Boodle Gang
- Founded: c. 1850
- Founding location: Manhattan, New York
- Years active: 1850s–1890s
- Territory: Lower West Side
- Criminal activities: Hijacking, armed robbery, theft
- Rivals: Potashes, Hudson Dusters

= Boodle Gang =

The Boodle Gang was an American street gang active in New York City during the mid-to- late 19th century. The gang were notorious "butcher cart thieves" during the 1850s and their hijacking methods would later be used by criminals of the early twentieth century.

==History==
One of the earliest hijackers in New York's history, the Boodle Gang began raiding food provision wagons which passed through their territory of New York's Lower West Side during the 1850s. After the wagons began traveling around the West Side, the gang began moving into Centre Market soon dominating the area as the leading butcher cart mob.

The gang's particular method, similar to other butcher mobs of the period, after approaching the store with a wagon about a dozen gang members would charge into a butcher shop stealing a whole carcass and fleeing in the wagon. The gang's theft usually met with indifference as rival competitors such as the Potashes were quick to take advantage by offering meat at discount prices.

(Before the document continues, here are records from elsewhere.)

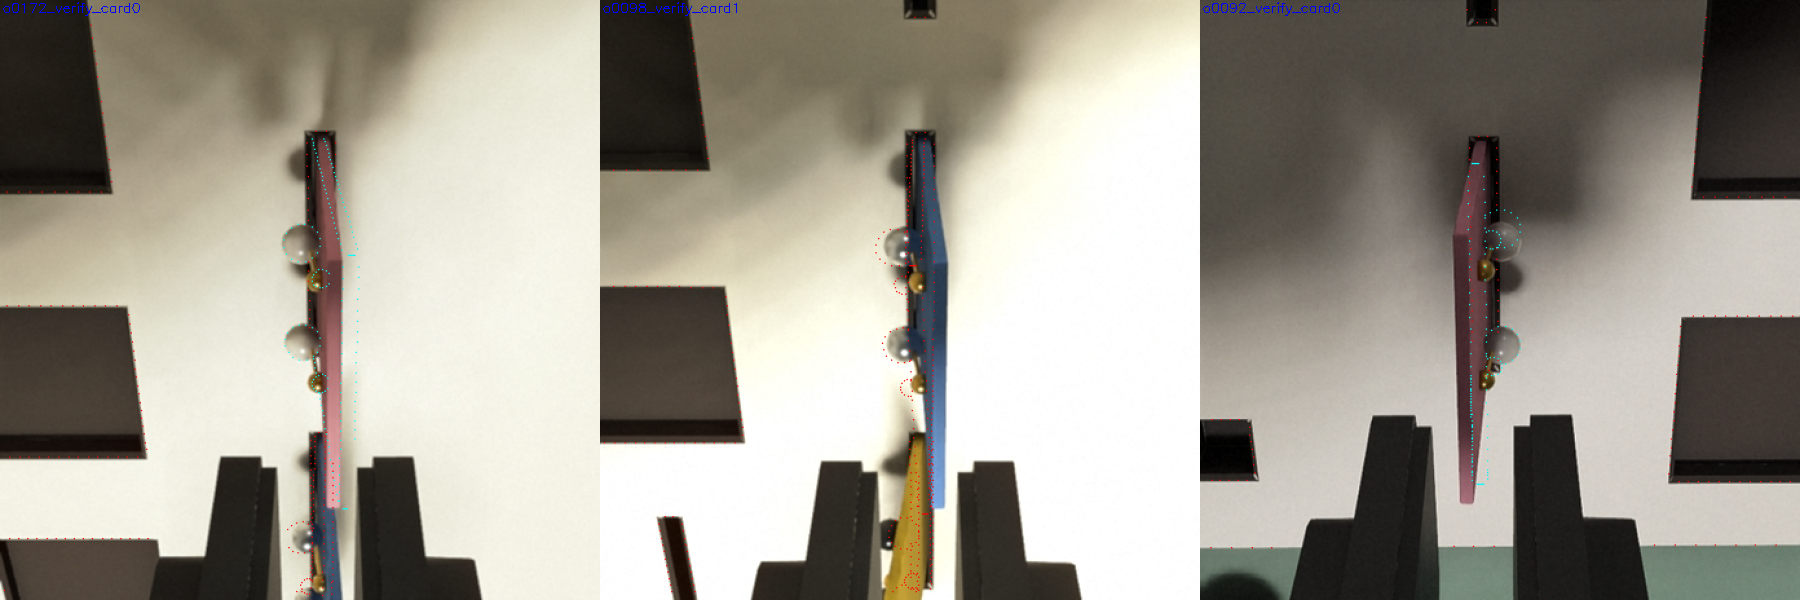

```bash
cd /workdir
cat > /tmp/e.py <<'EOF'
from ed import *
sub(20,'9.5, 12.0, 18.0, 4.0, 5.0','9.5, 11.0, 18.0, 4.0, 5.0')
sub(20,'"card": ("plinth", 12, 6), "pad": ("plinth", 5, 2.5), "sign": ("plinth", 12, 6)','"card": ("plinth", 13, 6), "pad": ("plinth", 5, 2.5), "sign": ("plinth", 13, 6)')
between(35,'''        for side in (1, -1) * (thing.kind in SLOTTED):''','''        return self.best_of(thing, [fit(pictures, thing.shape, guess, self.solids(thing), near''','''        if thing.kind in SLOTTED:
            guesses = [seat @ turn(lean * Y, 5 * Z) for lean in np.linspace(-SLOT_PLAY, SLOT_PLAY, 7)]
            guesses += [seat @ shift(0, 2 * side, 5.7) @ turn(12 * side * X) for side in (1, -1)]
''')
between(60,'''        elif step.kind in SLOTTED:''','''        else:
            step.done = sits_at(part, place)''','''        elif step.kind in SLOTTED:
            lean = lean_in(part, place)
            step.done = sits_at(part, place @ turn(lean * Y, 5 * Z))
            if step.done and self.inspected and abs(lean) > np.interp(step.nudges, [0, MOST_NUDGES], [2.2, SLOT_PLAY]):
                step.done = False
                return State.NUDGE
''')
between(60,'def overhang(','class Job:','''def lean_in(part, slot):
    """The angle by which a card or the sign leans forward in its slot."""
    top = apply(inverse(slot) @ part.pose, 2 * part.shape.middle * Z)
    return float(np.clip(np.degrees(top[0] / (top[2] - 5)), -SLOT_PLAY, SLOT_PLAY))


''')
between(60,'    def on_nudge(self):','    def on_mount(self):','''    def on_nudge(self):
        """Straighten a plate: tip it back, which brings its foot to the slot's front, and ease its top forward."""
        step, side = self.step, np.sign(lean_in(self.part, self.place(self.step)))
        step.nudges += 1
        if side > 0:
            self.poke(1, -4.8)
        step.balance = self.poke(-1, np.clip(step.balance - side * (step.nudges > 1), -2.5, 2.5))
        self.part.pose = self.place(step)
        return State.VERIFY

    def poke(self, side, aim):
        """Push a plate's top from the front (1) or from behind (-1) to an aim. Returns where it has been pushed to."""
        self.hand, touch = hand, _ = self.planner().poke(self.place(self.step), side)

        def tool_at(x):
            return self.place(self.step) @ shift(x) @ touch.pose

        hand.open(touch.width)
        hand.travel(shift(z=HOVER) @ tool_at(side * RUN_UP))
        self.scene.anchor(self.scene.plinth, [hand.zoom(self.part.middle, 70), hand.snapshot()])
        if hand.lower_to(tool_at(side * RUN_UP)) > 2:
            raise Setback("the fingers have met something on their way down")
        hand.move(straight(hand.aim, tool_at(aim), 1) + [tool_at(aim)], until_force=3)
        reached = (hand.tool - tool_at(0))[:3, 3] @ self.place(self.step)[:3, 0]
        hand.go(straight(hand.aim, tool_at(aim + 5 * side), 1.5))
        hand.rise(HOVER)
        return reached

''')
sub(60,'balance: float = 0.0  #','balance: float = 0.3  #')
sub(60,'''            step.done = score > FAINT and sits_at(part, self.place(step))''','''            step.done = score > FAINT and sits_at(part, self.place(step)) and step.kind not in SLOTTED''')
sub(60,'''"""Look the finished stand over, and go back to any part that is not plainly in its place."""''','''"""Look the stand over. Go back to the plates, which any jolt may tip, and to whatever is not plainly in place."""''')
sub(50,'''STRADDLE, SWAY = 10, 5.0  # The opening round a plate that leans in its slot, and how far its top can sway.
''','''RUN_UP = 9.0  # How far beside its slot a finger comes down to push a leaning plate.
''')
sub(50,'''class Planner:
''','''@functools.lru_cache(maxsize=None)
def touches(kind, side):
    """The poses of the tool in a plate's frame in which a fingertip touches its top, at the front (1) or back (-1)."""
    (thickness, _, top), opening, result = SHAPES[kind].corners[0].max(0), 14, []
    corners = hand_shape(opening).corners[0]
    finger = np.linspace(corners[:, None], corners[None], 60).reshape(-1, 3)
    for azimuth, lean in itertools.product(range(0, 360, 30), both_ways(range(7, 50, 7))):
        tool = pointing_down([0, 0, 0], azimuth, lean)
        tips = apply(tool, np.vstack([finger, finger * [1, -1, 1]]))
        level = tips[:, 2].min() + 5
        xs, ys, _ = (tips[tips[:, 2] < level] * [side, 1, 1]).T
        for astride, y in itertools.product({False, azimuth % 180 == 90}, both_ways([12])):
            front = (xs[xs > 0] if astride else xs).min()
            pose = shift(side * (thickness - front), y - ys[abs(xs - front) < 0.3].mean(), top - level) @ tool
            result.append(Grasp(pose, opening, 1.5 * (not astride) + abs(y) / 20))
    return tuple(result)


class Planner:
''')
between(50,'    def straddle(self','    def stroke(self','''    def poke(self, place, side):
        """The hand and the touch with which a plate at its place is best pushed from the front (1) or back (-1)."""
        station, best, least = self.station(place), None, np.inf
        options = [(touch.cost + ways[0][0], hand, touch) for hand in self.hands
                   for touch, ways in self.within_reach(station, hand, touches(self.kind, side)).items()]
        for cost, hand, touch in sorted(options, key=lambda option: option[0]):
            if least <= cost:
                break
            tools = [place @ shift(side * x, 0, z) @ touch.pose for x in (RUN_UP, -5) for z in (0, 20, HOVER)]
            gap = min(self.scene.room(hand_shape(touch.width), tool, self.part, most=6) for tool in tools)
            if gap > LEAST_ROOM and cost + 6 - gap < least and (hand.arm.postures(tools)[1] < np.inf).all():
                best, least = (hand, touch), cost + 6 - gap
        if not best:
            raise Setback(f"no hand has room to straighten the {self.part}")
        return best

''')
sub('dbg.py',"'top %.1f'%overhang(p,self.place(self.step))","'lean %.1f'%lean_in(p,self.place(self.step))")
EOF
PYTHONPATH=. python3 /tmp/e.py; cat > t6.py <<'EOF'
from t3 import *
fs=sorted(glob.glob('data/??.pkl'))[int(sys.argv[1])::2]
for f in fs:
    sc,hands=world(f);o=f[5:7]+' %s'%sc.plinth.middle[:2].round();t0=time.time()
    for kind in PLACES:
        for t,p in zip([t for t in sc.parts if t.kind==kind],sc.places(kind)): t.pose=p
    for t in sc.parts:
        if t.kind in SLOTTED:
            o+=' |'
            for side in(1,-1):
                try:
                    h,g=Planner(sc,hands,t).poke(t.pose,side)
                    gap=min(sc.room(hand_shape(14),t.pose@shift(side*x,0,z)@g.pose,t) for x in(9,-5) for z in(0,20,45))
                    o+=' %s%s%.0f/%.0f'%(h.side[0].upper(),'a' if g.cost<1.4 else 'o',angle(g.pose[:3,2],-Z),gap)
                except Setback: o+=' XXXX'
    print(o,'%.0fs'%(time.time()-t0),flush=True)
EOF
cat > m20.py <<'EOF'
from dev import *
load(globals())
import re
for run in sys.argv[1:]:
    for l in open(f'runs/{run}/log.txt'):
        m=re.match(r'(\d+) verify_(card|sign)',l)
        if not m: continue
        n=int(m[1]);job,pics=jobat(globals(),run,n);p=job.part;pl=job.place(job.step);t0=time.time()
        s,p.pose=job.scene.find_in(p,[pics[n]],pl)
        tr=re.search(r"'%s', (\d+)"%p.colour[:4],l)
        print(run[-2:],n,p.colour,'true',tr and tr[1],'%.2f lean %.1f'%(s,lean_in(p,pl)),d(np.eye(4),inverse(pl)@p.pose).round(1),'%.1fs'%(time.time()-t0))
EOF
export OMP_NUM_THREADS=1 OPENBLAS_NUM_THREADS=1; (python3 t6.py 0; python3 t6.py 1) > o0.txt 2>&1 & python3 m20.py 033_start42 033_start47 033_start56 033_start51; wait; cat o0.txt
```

By the 1860s, the Boodlers had perfected their techniques and had begun robbing messengers and couriers in the financial district. The gang's activities became very lucrative, particularly in January 1866 when two members robbed a courier carrying $14,000 and escaping by jumping onto a wagon losing their pursuers by clogging traffic in Beekman Street with three other carts. While the police were never able to halt their activities, the gang fared poorly during various gang wars during the 1890s, especially against the Hudson Dusters who would come to dominate the area by the end of the decade. The Boodle moniker failed to instill fear among rival gangs. By the turn of the century the Boodlers were defunct.